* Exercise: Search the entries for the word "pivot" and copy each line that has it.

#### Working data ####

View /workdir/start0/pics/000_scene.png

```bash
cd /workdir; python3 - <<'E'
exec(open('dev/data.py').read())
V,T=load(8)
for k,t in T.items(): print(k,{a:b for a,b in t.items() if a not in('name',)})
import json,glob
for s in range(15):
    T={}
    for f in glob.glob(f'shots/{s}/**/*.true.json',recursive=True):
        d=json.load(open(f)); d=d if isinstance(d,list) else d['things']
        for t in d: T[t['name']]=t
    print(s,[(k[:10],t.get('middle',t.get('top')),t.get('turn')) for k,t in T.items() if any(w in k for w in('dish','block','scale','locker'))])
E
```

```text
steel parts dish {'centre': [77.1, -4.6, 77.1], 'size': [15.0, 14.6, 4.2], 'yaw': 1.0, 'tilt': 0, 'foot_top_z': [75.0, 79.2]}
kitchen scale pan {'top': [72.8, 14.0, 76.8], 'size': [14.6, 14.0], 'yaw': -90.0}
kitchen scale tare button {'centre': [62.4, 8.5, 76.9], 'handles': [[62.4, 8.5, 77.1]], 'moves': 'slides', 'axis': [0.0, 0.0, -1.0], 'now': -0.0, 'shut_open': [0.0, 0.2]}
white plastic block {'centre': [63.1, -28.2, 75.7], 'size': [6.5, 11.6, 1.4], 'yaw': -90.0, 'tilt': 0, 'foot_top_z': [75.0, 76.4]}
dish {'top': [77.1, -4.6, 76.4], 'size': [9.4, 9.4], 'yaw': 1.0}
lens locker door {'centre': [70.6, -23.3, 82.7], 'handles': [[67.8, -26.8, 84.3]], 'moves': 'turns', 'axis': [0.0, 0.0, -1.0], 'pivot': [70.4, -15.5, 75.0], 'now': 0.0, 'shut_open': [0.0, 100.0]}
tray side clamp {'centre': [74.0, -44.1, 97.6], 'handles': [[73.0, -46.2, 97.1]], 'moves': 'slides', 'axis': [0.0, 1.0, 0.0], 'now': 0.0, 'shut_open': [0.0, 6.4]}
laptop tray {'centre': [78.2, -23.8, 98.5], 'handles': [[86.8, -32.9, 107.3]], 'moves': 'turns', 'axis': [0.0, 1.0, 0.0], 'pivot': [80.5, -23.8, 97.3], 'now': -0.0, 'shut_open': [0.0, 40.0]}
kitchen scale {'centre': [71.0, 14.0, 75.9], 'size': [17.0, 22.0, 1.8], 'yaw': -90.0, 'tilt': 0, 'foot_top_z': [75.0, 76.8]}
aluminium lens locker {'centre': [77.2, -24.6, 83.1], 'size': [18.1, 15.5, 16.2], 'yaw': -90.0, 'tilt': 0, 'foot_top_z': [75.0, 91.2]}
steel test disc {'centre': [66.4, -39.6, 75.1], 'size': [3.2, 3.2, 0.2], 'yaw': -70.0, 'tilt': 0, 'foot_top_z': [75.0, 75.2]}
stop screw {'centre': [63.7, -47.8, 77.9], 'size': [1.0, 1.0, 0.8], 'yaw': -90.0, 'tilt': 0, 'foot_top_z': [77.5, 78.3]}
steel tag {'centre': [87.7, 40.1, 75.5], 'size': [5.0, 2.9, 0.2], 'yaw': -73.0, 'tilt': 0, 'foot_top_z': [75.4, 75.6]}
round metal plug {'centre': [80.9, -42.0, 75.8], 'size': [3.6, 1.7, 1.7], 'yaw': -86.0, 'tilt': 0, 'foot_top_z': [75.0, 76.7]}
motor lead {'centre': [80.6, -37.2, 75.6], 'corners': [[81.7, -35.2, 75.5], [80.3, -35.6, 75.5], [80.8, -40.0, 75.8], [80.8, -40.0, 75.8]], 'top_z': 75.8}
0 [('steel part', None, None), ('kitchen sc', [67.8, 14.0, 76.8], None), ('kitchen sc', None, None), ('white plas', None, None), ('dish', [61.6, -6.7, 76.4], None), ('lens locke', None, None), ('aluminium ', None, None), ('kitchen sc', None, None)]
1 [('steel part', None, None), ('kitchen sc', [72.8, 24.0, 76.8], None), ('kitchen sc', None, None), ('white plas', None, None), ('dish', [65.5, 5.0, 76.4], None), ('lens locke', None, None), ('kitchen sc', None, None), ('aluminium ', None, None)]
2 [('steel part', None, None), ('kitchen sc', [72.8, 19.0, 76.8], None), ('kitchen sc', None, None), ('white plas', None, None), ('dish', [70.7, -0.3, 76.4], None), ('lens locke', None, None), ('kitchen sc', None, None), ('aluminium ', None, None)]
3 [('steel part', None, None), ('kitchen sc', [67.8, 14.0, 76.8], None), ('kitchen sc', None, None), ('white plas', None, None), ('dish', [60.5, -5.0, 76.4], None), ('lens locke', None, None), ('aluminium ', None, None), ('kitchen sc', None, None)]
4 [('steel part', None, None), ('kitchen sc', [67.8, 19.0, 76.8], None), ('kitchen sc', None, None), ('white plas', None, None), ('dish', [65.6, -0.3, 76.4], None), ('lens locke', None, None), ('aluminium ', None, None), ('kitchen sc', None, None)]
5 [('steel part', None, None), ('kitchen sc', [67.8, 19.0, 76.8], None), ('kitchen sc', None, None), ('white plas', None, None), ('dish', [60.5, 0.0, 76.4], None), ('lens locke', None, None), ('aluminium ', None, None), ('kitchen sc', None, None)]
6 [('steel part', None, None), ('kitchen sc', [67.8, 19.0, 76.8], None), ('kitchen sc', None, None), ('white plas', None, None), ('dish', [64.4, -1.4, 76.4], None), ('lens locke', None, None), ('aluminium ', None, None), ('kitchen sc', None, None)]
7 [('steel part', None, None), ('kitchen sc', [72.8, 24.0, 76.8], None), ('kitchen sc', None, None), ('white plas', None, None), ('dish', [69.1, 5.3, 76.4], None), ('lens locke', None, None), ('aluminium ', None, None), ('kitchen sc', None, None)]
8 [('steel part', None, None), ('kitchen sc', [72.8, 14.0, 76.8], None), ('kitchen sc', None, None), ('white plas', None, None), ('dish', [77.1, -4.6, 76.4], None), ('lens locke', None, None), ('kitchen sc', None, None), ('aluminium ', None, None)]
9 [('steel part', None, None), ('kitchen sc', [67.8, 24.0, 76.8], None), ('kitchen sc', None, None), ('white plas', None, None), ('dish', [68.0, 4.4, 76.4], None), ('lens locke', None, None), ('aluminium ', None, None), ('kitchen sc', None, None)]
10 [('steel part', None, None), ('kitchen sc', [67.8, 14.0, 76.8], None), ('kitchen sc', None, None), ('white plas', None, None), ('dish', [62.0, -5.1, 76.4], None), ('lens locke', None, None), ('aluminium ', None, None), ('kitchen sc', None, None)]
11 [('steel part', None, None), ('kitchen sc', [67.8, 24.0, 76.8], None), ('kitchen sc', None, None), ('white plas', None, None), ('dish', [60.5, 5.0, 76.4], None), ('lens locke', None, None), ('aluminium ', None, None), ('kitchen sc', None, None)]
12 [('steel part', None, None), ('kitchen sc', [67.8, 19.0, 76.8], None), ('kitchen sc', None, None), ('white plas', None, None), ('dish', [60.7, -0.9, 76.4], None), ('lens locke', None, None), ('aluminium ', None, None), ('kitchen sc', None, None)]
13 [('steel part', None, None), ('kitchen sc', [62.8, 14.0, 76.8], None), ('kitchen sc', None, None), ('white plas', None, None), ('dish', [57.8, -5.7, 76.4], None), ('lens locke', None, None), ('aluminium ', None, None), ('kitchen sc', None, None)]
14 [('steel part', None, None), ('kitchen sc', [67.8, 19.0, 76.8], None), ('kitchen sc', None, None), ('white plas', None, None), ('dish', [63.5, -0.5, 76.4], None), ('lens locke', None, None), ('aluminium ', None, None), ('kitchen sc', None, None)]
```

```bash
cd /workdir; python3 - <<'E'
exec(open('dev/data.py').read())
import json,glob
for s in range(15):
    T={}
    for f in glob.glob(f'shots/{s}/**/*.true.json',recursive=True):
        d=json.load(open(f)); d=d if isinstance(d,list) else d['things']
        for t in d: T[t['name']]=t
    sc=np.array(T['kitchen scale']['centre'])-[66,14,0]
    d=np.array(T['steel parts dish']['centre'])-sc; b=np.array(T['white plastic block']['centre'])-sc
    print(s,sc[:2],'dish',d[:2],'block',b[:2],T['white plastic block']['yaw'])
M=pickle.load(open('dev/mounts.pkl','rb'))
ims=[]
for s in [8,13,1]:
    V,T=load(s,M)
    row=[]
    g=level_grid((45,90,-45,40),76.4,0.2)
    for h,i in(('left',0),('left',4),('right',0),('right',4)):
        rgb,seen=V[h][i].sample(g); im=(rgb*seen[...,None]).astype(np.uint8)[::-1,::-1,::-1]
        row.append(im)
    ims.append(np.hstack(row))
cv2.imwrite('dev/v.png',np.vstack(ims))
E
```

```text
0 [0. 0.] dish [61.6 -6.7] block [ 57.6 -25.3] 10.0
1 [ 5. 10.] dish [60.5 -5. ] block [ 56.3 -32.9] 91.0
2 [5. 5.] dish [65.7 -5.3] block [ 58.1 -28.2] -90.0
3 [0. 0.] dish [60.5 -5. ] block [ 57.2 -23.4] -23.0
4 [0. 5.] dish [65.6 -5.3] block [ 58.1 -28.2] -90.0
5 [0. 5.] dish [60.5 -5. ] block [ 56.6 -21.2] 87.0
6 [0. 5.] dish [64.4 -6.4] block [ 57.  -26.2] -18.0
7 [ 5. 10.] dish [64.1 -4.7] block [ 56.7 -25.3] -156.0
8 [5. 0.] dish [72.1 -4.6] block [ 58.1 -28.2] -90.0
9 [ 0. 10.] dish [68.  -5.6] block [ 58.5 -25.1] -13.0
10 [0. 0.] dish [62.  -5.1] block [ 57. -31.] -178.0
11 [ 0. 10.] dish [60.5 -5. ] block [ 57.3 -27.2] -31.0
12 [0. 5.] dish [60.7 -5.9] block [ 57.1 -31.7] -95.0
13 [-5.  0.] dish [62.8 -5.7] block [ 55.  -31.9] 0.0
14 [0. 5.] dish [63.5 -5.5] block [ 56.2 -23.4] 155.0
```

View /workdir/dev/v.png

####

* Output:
lens locker door {'centre': [70.6, -23.3, 82.7], 'handles': [[67.8, -26.8, 84.3]], 'moves': 'turns', 'axis': [0.0, 0.0, -1.0], 'pivot': [70.4, -15.5, 75.0], 'now': 0.0, 'shut_open': [0.0, 100.0]}
laptop tray {'centre': [78.2, -23.8, 98.5], 'handles': [[86.8, -32.9, 107.3]], 'moves': 'turns', 'axis': [0.0, 1.0, 0.0], 'pivot': [80.5, -23.8, 97.3], 'now': -0.0, 'shut_open': [0.0, 40.0]}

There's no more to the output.